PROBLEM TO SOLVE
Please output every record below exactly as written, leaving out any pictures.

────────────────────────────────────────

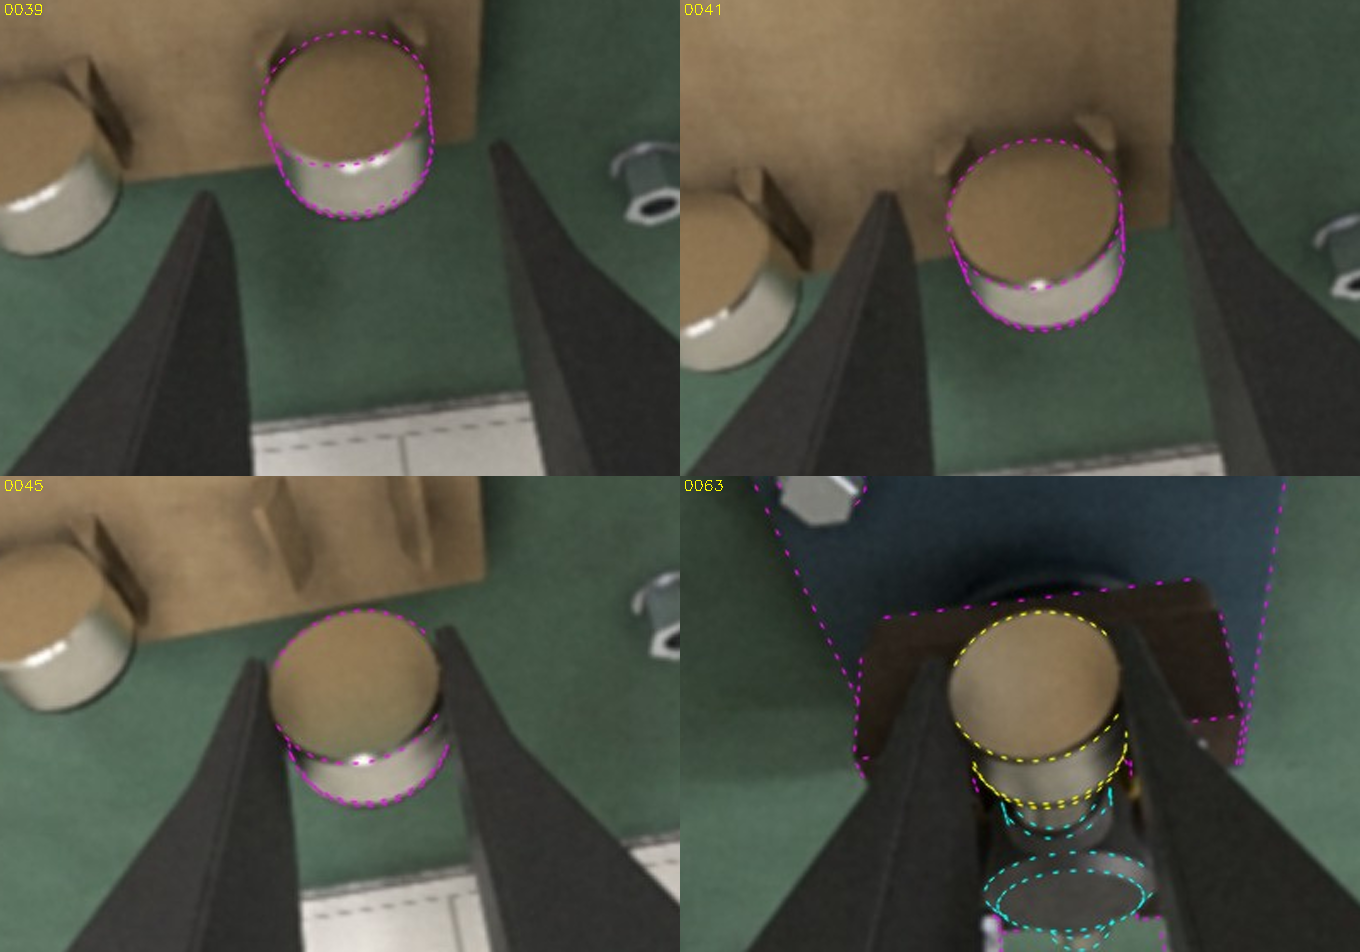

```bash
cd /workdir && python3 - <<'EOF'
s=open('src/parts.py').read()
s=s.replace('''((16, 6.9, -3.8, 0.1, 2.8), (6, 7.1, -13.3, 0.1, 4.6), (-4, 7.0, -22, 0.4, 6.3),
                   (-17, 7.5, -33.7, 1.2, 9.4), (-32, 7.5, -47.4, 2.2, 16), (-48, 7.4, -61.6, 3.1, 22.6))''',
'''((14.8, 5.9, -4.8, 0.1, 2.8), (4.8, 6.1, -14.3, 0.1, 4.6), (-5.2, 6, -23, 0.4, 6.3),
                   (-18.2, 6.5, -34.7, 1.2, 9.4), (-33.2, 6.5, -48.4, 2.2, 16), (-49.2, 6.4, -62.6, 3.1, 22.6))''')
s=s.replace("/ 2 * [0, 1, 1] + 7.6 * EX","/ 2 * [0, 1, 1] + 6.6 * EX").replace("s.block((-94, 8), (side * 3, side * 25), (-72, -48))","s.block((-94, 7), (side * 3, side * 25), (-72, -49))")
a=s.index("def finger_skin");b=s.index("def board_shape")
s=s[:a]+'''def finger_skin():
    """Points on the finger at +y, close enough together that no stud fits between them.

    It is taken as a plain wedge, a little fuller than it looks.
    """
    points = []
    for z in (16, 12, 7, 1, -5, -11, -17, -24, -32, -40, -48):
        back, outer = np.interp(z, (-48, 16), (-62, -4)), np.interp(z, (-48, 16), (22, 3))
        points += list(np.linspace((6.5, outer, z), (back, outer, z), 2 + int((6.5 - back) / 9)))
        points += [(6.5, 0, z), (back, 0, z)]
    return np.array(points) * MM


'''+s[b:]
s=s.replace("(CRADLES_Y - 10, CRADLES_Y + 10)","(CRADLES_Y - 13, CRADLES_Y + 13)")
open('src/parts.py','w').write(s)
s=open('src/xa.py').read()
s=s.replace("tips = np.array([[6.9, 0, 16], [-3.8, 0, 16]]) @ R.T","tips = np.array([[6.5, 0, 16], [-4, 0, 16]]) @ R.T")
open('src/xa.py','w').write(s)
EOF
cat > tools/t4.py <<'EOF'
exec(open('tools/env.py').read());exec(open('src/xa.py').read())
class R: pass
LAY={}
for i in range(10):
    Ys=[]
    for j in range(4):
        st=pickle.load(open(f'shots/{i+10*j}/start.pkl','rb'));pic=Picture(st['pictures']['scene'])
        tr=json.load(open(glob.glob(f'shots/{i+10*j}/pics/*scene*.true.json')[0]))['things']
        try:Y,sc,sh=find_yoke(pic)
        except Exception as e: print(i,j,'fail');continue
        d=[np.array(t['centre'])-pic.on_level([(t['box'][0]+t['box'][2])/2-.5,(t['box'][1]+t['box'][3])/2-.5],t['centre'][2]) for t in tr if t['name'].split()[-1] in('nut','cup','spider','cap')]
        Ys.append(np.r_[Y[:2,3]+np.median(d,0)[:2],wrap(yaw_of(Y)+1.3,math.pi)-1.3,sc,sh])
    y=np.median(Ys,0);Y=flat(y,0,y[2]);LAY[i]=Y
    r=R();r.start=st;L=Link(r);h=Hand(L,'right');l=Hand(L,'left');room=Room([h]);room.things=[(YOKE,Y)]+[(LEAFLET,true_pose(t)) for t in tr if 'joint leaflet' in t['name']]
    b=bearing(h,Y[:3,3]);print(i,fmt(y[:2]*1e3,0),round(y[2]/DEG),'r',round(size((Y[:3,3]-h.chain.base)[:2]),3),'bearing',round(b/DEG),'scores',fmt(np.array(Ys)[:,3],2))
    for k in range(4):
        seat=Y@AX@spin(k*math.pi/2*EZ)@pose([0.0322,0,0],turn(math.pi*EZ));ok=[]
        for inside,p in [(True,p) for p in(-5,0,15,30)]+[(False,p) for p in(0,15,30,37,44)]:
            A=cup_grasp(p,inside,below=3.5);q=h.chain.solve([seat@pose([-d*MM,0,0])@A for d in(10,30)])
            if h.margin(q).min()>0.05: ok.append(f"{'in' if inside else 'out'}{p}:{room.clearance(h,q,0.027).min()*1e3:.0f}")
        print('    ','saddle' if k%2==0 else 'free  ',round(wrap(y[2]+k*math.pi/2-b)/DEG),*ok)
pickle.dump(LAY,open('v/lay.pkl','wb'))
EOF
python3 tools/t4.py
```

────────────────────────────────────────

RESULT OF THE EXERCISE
```bash
cd /workdir && python3 - <<'EOF'
s=open('src/parts.py').read()
s=s.replace('''((16, 6.9, -3.8, 0.1, 2.8), (6, 7.1, -13.3, 0.1, 4.6), (-4, 7.0, -22, 0.4, 6.3),
                   (-17, 7.5, -33.7, 1.2, 9.4), (-32, 7.5, -47.4, 2.2, 16), (-48, 7.4, -61.6, 3.1, 22.6))''',
'''((14.8, 5.9, -4.8, 0.1, 2.8), (4.8, 6.1, -14.3, 0.1, 4.6), (-5.2, 6, -23, 0.4, 6.3),
                   (-18.2, 6.5, -34.7, 1.2, 9.4), (-33.2, 6.5, -48.4, 2.2, 16), (-49.2, 6.4, -62.6, 3.1, 22.6))''')
s=s.replace("/ 2 * [0, 1, 1] + 7.6 * EX","/ 2 * [0, 1, 1] + 6.6 * EX").replace("s.block((-94, 8), (side * 3, side * 25), (-72, -48))","s.block((-94, 7), (side * 3, side * 25), (-72, -49))")
a=s.index("def finger_skin");b=s.index("def board_shape")
s=s[:a]+'''def finger_skin():
    """Points on the finger at +y, close enough together that no stud fits between them.

    It is taken as a plain wedge, a little fuller than it looks.
    """
    points = []
    for z in (16, 12, 7, 1, -5, -11, -17, -24, -32, -40, -48):
        back, outer = np.interp(z, (-48, 16), (-62, -4)), np.interp(z, (-48, 16), (22, 3))
        points += list(np.linspace((6.5, outer, z), (back, outer, z), 2 + int((6.5 - back) / 9)))
        points += [(6.5, 0, z), (back, 0, z)]
    return np.array(points) * MM


'''+s[b:]
s=s.replace("(CRADLES_Y - 10, CRADLES_Y + 10)","(CRADLES_Y - 13, CRADLES_Y + 13)")
open('src/parts.py','w').write(s)
s=open('src/xa.py').read()
s=s.replace("tips = np.array([[6.9, 0, 16], [-3.8, 0, 16]]) @ R.T","tips = np.array([[6.5, 0, 16], [-4, 0, 16]]) @ R.T")
open('src/xa.py','w').write(s)
EOF
cat > tools/t4.py <<'EOF'
exec(open('tools/env.py').read());exec(open('src/xa.py').read())
class R: pass
LAY={}
for i in range(10):
    Ys=[]
    for j in range(4):
        st=pickle.load(open(f'shots/{i+10*j}/start.pkl','rb'));pic=Picture(st['pictures']['scene'])
        tr=json.load(open(glob.glob(f'shots/{i+10*j}/pics/*scene*.true.json')[0]))['things']
        try:Y,sc,sh=find_yoke(pic)
        except Exception as e: print(i,j,'fail');continue
        d=[np.array(t['centre'])-pic.on_level([(t['box'][0]+t['box'][2])/2-.5,(t['box'][1]+t['box'][3])/2-.5],t['centre'][2]) for t in tr if t['name'].split()[-1] in('nut','cup','spider','cap')]
        Ys.append(np.r_[Y[:2,3]+np.median(d,0)[:2],wrap(yaw_of(Y)+1.3,math.pi)-1.3,sc,sh])
    y=np.median(Ys,0);Y=flat(y,0,y[2]);LAY[i]=Y
    r=R();r.start=st;L=Link(r);h=Hand(L,'right');l=Hand(L,'left');room=Room([h]);room.things=[(YOKE,Y)]+[(LEAFLET,true_pose(t)) for t in tr if 'joint leaflet' in t['name']]
    b=bearing(h,Y[:3,3]);print(i,fmt(y[:2]*1e3,0),round(y[2]/DEG),'r',round(size((Y[:3,3]-h.chain.base)[:2]),3),'bearing',round(b/DEG),'scores',fmt(np.array(Ys)[:,3],2))
    for k in range(4):
        seat=Y@AX@spin(k*math.pi/2*EZ)@pose([0.0322,0,0],turn(math.pi*EZ));ok=[]
        for inside,p in [(True,p) for p in(-5,0,15,30)]+[(False,p) for p in(0,15,30,37,44)]:
            A=cup_grasp(p,inside,below=3.5);q=h.chain.solve([seat@pose([-d*MM,0,0])@A for d in(10,30)])
            if h.margin(q).min()>0.05: ok.append(f"{'in' if inside else 'out'}{p}:{room.clearance(h,q,0.027).min()*1e3:.0f}")
        print('    ','saddle' if k%2==0 else 'free  ',round(wrap(y[2]+k*math.pi/2-b)/DEG),*ok)
pickle.dump(LAY,open('v/lay.pkl','wb'))
EOF
python3 tools/t4.py
```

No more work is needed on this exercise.